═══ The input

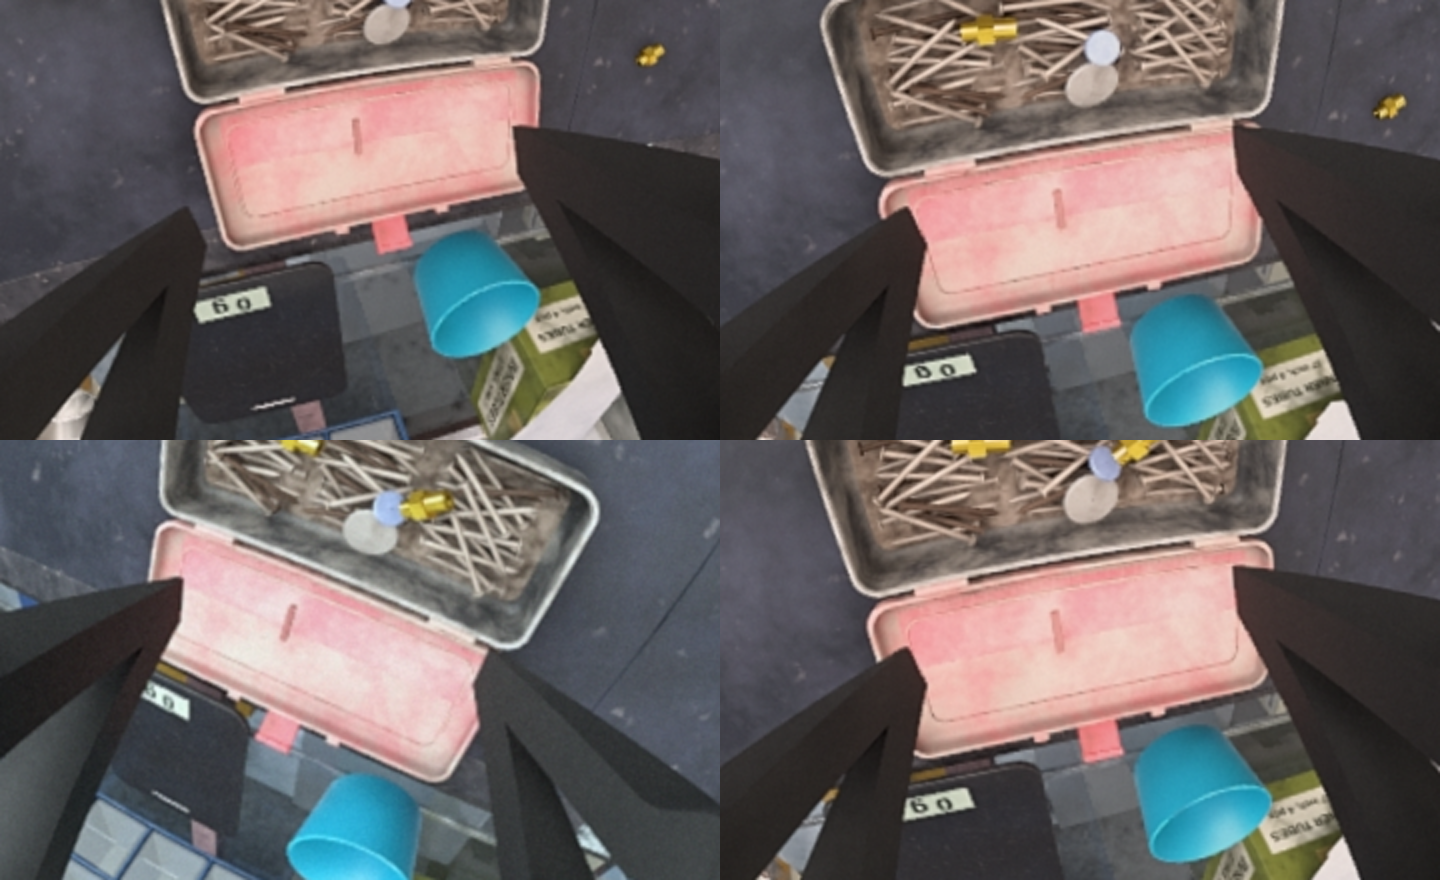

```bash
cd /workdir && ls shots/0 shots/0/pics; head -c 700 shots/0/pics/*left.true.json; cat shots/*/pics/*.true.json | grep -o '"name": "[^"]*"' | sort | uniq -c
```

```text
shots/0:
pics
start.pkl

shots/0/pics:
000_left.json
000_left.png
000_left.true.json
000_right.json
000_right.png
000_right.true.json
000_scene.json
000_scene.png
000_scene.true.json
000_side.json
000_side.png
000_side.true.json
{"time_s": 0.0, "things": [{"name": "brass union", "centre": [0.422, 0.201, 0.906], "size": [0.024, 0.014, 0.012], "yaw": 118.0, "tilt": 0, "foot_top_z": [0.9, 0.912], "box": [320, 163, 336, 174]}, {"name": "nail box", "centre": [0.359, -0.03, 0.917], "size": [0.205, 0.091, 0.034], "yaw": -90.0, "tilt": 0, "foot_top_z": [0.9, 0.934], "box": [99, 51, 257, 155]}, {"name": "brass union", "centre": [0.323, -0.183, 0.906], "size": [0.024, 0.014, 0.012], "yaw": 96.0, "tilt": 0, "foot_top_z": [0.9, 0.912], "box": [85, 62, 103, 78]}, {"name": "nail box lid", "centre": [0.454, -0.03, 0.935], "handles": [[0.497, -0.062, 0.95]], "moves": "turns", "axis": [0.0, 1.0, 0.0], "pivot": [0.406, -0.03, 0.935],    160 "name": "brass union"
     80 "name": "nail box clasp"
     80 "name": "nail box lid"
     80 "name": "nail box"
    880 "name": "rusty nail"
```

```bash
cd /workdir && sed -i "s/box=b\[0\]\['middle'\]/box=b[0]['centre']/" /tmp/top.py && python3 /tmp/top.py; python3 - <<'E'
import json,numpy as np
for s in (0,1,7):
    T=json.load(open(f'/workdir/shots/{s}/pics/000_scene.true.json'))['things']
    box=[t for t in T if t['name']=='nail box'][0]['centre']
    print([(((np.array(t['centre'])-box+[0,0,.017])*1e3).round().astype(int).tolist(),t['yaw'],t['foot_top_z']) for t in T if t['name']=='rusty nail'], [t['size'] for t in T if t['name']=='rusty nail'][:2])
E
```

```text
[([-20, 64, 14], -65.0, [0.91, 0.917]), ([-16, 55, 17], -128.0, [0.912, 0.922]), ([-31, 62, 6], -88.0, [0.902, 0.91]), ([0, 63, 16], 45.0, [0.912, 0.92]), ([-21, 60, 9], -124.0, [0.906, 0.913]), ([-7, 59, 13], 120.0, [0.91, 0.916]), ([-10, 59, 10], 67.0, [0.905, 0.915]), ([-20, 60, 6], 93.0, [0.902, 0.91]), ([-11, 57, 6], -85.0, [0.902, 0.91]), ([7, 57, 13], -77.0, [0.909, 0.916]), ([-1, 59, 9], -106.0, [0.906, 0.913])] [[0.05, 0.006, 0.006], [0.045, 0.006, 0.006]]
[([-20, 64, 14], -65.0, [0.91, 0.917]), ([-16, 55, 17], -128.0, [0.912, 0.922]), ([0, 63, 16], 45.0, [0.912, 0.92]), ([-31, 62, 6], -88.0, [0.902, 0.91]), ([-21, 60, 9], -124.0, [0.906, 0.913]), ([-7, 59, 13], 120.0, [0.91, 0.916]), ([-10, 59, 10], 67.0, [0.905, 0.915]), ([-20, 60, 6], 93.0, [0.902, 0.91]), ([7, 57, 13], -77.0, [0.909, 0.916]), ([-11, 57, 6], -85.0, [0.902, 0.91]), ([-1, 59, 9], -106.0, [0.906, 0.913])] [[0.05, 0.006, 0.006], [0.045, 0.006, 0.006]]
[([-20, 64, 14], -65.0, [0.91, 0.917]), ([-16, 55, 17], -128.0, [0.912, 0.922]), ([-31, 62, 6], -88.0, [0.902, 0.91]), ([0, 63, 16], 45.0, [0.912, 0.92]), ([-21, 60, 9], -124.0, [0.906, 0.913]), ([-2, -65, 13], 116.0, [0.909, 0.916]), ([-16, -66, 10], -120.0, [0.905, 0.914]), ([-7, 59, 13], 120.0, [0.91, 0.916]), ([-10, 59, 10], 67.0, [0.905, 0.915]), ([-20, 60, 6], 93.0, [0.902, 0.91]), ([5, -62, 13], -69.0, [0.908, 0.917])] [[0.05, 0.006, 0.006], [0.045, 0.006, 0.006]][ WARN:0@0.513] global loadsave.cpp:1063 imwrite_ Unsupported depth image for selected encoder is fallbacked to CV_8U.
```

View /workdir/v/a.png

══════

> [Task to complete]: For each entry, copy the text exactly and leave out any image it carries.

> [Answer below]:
```bash
cd /workdir && ls shots/0 shots/0/pics; head -c 700 shots/0/pics/*left.true.json; cat shots/*/pics/*.true.json | grep -o '"name": "[^"]*"' | sort | uniq -c
```

```text
shots/0:
pics
start.pkl

shots/0/pics:
000_left.json
000_left.png
000_left.true.json
000_right.json
000_right.png
000_right.true.json
000_scene.json
000_scene.png
000_scene.true.json
000_side.json
000_side.png
000_side.true.json
{"time_s": 0.0, "things": [{"name": "brass union", "centre": [0.422, 0.201, 0.906], "size": [0.024, 0.014, 0.012], "yaw": 118.0, "tilt": 0, "foot_top_z": [0.9, 0.912], "box": [320, 163, 336, 174]}, {"name": "nail box", "centre": [0.359, -0.03, 0.917], "size": [0.205, 0.091, 0.034], "yaw": -90.0, "tilt": 0, "foot_top_z": [0.9, 0.934], "box": [99, 51, 257, 155]}, {"name": "brass union", "centre": [0.323, -0.183, 0.906], "size": [0.024, 0.014, 0.012], "yaw": 96.0, "tilt": 0, "foot_top_z": [0.9, 0.912], "box": [85, 62, 103, 78]}, {"name": "nail box lid", "centre": [0.454, -0.03, 0.935], "handles": [[0.497, -0.062, 0.95]], "moves": "turns", "axis": [0.0, 1.0, 0.0], "pivot": [0.406, -0.03, 0.935],    160 "name": "brass union"
     80 "name": "nail box clasp"
     80 "name": "nail box lid"
     80 "name": "nail box"
    880 "name": "rusty nail"
```

```bash
cd /workdir && sed -i "s/box=b\[0\]\['middle'\]/box=b[0]['centre']/" /tmp/top.py && python3 /tmp/top.py; python3 - <<'E'
import json,numpy as np
for s in (0,1,7):
    T=json.load(open(f'/workdir/shots/{s}/pics/000_scene.true.json'))['things']
    box=[t for t in T if t['name']=='nail box'][0]['centre']
    print([(((np.array(t['centre'])-box+[0,0,.017])*1e3).round().astype(int).tolist(),t['yaw'],t['foot_top_z']) for t in T if t['name']=='rusty nail'], [t['size'] for t in T if t['name']=='rusty nail'][:2])
E
```

```text
[([-20, 64, 14], -65.0, [0.91, 0.917]), ([-16, 55, 17], -128.0, [0.912, 0.922]), ([-31, 62, 6], -88.0, [0.902, 0.91]), ([0, 63, 16], 45.0, [0.912, 0.92]), ([-21, 60, 9], -124.0, [0.906, 0.913]), ([-7, 59, 13], 120.0, [0.91, 0.916]), ([-10, 59, 10], 67.0, [0.905, 0.915]), ([-20, 60, 6], 93.0, [0.902, 0.91]), ([-11, 57, 6], -85.0, [0.902, 0.91]), ([7, 57, 13], -77.0, [0.909, 0.916]), ([-1, 59, 9], -106.0, [0.906, 0.913])] [[0.05, 0.006, 0.006], [0.045, 0.006, 0.006]]
[([-20, 64, 14], -65.0, [0.91, 0.917]), ([-16, 55, 17], -128.0, [0.912, 0.922]), ([0, 63, 16], 45.0, [0.912, 0.92]), ([-31, 62, 6], -88.0, [0.902, 0.91]), ([-21, 60, 9], -124.0, [0.906, 0.913]), ([-7, 59, 13], 120.0, [0.91, 0.916]), ([-10, 59, 10], 67.0, [0.905, 0.915]), ([-20, 60, 6], 93.0, [0.902, 0.91]), ([7, 57, 13], -77.0, [0.909, 0.916]), ([-11, 57, 6], -85.0, [0.902, 0.91]), ([-1, 59, 9], -106.0, [0.906, 0.913])] [[0.05, 0.006, 0.006], [0.045, 0.006, 0.006]]
[([-20, 64, 14], -65.0, [0.91, 0.917]), ([-16, 55, 17], -128.0, [0.912, 0.922]), ([-31, 62, 6], -88.0, [0.902, 0.91]), ([0, 63, 16], 45.0, [0.912, 0.92]), ([-21, 60, 9], -124.0, [0.906, 0.913]), ([-2, -65, 13], 116.0, [0.909, 0.916]), ([-16, -66, 10], -120.0, [0.905, 0.914]), ([-7, 59, 13], 120.0, [0.91, 0.916]), ([-10, 59, 10], 67.0, [0.905, 0.915]), ([-20, 60, 6], 93.0, [0.902, 0.91]), ([5, -62, 13], -69.0, [0.908, 0.917])] [[0.05, 0.006, 0.006], [0.045, 0.006, 0.006]][ WARN:0@0.513] global loadsave.cpp:1063 imwrite_ Unsupported depth image for selected encoder is fallbacked to CV_8U.
```

View /workdir/v/a.png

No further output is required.